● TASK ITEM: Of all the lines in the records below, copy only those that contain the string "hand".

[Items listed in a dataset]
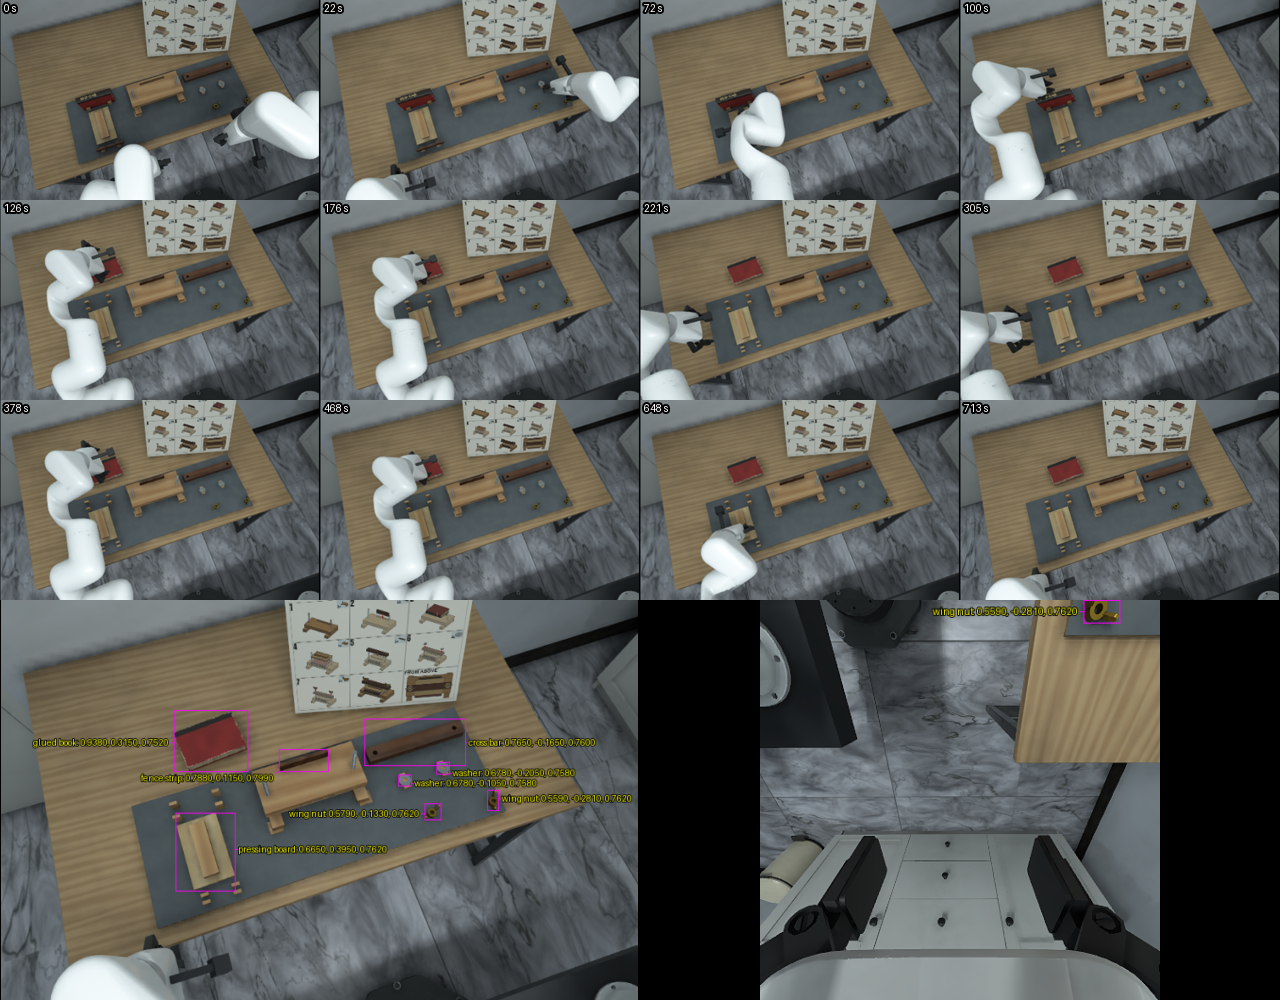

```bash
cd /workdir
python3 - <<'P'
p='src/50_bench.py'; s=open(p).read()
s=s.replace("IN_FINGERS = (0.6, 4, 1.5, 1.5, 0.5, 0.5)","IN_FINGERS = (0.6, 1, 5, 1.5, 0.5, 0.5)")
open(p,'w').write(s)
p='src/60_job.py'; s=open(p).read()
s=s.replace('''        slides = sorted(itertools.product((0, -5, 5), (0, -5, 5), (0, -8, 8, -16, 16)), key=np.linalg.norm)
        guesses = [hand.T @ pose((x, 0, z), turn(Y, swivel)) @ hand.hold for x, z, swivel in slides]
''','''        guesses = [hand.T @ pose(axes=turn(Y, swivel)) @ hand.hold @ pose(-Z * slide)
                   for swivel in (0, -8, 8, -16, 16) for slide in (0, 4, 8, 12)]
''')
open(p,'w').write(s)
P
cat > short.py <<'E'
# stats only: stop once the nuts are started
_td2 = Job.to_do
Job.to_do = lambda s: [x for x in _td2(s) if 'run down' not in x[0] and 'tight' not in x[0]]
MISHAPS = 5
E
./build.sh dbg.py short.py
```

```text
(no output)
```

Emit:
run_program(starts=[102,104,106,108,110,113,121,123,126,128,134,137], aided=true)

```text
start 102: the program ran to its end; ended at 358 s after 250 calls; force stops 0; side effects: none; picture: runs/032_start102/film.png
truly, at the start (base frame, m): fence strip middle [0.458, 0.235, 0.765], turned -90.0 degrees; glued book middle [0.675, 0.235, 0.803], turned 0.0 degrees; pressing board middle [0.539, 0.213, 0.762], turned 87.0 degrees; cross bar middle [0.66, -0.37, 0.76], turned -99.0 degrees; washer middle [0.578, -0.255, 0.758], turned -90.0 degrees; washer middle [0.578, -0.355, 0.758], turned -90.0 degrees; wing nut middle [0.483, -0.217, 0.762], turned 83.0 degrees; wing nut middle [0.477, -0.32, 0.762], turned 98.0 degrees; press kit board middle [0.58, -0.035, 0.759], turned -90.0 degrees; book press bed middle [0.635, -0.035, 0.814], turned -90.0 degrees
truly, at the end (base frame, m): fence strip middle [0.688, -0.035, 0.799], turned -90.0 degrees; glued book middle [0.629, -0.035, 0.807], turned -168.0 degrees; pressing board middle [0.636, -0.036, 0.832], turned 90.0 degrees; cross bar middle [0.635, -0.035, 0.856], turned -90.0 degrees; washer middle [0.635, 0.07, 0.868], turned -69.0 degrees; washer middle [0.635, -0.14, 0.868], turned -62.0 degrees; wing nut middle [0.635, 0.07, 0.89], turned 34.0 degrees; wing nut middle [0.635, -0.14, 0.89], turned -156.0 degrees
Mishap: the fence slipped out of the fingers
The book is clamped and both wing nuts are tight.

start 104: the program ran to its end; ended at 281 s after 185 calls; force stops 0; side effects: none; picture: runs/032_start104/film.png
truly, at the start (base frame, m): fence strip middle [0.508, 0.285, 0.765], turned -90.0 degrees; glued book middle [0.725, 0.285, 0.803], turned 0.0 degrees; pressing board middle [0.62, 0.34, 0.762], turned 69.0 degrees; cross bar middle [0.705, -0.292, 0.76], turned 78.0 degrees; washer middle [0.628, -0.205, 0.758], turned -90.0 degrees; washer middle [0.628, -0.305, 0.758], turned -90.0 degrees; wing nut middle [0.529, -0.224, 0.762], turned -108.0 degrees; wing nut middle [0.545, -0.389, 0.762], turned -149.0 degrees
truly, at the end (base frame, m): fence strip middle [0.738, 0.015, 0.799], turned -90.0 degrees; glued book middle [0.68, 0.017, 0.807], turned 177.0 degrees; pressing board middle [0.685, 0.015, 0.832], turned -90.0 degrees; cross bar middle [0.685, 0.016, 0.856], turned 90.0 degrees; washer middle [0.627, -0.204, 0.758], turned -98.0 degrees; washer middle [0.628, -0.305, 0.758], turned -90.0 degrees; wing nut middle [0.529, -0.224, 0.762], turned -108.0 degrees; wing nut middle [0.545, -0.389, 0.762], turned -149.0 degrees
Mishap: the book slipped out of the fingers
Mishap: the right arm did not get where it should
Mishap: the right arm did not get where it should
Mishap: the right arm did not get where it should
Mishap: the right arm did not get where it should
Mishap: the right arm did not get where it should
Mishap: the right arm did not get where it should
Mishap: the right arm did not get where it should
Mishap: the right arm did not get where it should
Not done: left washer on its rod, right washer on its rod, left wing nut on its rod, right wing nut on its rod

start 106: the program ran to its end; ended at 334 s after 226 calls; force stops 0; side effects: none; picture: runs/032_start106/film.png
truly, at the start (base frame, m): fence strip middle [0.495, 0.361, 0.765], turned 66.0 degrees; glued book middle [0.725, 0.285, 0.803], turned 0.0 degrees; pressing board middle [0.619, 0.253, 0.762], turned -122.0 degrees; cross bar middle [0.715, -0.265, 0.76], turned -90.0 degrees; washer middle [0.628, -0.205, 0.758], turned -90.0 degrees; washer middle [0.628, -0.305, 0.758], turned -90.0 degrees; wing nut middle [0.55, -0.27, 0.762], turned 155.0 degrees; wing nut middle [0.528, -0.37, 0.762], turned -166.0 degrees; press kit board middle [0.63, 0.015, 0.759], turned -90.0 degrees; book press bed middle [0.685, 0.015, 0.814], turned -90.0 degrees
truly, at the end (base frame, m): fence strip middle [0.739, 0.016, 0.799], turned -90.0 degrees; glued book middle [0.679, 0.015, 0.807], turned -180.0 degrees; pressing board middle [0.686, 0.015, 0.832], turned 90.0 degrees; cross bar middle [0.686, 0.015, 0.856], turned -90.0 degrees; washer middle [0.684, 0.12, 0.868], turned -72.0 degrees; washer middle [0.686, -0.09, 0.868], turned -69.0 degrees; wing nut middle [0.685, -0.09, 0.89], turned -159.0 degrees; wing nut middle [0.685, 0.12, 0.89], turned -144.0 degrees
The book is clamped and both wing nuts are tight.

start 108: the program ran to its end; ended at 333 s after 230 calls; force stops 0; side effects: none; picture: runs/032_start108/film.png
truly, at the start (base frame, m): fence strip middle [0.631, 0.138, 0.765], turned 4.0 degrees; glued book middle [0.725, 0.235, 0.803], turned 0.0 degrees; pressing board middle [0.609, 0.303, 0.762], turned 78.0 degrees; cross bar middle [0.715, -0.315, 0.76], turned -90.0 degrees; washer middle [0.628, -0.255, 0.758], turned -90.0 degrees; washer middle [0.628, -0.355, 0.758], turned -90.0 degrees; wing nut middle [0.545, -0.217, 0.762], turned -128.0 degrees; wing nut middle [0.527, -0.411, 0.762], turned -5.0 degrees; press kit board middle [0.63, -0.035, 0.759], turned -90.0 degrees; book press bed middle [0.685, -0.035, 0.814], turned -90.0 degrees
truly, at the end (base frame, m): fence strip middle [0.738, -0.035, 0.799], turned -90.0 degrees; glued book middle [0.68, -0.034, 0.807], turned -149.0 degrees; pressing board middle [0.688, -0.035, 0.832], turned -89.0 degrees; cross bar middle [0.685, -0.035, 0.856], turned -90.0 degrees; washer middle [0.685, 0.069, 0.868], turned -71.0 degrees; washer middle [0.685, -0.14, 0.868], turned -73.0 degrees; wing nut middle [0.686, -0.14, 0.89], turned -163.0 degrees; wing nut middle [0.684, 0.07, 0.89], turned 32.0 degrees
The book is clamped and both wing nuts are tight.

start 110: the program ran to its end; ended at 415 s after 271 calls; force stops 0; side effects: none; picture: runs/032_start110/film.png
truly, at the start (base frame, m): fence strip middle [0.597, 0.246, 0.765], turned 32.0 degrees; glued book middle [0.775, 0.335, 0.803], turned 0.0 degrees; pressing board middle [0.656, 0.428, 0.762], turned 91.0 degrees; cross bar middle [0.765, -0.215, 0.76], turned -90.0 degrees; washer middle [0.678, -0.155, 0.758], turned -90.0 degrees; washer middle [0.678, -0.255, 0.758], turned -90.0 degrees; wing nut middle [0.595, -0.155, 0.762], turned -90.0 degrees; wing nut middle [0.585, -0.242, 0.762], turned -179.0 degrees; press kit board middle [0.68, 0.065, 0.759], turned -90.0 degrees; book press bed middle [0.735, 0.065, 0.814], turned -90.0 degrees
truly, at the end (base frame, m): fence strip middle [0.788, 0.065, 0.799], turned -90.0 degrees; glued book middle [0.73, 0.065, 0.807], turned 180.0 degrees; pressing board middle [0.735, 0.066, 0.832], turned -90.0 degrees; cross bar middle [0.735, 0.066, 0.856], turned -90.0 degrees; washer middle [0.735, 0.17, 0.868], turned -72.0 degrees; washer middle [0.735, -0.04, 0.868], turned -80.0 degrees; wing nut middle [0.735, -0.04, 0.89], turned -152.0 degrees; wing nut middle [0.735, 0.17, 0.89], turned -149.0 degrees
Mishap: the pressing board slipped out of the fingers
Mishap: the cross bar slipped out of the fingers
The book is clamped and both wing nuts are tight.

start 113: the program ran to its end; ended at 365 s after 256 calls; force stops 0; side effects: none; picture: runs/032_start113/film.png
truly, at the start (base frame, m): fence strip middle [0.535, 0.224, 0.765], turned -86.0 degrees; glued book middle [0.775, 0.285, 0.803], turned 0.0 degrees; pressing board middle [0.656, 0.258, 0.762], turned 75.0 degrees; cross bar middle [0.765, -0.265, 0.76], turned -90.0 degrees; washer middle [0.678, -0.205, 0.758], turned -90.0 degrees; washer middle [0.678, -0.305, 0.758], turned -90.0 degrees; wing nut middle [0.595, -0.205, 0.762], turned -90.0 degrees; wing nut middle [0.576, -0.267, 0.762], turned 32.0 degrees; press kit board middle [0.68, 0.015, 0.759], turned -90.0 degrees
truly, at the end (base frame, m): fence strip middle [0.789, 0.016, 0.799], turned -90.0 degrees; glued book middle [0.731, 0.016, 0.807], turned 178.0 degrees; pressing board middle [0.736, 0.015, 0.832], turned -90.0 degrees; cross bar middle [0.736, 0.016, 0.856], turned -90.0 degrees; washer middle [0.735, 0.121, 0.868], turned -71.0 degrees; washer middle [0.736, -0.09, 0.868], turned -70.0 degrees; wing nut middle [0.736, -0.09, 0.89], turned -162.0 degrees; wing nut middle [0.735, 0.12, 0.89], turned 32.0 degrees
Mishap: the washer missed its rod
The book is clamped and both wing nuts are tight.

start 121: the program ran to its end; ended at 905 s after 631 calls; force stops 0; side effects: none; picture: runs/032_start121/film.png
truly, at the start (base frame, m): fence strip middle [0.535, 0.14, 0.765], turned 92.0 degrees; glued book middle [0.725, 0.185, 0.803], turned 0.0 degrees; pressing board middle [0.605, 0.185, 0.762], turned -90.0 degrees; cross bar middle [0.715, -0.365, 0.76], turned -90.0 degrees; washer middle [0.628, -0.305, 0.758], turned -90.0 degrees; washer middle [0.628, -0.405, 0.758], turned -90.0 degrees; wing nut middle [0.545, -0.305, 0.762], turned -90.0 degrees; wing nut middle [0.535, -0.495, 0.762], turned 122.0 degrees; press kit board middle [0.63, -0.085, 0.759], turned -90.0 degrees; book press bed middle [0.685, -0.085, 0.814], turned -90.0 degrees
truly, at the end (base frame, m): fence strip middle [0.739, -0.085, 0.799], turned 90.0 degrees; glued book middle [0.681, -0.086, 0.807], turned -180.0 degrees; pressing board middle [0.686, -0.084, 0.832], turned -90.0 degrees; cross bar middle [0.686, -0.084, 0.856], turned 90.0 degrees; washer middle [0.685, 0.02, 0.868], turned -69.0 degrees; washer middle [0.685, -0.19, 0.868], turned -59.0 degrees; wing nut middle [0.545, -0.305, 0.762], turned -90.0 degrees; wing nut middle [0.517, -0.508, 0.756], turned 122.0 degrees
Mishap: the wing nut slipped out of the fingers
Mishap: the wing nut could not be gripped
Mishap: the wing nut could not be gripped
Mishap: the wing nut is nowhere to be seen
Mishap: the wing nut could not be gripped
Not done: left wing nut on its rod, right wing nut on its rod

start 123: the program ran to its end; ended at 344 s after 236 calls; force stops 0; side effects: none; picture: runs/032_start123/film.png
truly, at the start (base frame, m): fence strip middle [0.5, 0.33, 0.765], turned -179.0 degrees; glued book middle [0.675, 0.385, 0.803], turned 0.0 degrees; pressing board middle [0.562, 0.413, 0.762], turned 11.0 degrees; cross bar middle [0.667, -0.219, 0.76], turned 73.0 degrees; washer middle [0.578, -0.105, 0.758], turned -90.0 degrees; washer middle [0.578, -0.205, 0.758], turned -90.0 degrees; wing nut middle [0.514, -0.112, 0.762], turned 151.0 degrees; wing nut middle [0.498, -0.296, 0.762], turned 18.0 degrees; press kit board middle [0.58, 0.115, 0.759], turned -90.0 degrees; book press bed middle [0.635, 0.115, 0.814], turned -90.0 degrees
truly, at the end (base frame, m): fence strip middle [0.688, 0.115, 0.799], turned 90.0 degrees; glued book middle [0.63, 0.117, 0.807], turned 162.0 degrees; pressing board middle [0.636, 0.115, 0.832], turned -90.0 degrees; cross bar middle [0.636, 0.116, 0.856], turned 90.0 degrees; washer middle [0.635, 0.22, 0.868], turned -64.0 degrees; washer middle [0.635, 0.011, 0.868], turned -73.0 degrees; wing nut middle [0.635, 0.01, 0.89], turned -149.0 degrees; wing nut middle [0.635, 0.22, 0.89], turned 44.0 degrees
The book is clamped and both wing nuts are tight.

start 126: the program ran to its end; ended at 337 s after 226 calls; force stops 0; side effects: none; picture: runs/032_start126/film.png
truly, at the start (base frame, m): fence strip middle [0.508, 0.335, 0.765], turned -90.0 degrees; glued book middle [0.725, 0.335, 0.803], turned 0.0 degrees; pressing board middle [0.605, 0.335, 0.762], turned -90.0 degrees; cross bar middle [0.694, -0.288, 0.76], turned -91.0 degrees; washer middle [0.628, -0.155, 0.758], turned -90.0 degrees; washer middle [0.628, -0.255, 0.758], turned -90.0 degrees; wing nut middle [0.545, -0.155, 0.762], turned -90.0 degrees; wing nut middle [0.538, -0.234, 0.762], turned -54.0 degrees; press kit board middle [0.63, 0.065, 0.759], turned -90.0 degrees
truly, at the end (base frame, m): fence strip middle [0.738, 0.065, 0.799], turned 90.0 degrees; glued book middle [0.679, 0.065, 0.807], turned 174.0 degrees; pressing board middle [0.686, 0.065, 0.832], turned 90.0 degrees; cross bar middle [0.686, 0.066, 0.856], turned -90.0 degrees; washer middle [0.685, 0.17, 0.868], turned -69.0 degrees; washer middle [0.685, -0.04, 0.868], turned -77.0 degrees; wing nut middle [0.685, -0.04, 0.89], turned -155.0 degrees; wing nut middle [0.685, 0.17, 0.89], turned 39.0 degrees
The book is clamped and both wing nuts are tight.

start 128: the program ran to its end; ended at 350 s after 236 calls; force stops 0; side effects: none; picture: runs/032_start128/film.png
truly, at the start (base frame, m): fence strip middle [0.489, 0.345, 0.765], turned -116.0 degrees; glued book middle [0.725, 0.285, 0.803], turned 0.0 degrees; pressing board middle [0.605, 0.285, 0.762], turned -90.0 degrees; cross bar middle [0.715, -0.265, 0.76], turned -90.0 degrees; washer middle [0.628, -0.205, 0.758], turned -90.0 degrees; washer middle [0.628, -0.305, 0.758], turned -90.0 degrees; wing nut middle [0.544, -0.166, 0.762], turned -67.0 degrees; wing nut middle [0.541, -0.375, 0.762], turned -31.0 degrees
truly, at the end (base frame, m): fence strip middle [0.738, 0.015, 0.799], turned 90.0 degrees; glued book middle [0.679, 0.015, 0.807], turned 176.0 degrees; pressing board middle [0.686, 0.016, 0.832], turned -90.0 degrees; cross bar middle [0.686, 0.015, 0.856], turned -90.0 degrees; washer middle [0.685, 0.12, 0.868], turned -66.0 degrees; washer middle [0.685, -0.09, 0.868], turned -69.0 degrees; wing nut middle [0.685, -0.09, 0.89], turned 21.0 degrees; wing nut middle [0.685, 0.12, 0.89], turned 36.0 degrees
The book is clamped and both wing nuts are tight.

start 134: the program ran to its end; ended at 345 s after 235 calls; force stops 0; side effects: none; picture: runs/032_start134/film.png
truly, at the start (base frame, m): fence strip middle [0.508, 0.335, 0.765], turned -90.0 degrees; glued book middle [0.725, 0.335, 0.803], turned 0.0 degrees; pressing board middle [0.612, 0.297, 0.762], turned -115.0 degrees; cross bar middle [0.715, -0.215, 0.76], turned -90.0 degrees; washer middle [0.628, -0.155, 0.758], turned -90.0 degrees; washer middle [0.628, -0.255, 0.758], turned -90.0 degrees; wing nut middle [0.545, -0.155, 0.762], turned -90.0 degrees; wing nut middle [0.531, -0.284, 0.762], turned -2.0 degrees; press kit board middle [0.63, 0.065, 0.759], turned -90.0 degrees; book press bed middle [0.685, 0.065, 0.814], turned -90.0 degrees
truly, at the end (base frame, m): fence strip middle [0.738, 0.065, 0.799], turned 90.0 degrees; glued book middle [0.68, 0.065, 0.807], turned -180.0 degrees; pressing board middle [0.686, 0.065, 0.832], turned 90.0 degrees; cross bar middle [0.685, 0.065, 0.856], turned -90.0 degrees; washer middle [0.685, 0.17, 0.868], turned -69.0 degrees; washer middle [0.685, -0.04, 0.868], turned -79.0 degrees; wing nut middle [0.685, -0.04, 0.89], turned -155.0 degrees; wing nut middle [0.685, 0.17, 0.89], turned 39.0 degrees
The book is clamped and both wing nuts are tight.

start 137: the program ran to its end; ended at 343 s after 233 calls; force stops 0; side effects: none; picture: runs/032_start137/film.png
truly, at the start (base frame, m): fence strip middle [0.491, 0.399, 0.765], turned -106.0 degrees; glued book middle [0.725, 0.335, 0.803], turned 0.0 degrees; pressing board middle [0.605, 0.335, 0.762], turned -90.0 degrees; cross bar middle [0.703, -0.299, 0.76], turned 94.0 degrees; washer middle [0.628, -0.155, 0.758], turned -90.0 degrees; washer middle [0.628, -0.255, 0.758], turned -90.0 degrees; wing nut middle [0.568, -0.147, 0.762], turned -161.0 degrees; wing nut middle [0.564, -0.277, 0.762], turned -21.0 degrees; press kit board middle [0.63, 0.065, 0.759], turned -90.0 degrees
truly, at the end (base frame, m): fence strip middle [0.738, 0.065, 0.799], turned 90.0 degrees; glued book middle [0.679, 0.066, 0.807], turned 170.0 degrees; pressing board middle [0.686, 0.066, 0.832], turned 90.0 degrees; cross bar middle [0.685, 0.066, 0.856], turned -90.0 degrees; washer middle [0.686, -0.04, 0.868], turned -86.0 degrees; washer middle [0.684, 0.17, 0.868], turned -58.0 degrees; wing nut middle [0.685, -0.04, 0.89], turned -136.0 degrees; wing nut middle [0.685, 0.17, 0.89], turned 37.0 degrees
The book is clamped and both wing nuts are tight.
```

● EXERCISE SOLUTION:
        guesses = [hand.T @ pose((x, 0, z), turn(Y, swivel)) @ hand.hold for x, z, swivel in slides]
''','''        guesses = [hand.T @ pose(axes=turn(Y, swivel)) @ hand.hold @ pose(-Z * slide)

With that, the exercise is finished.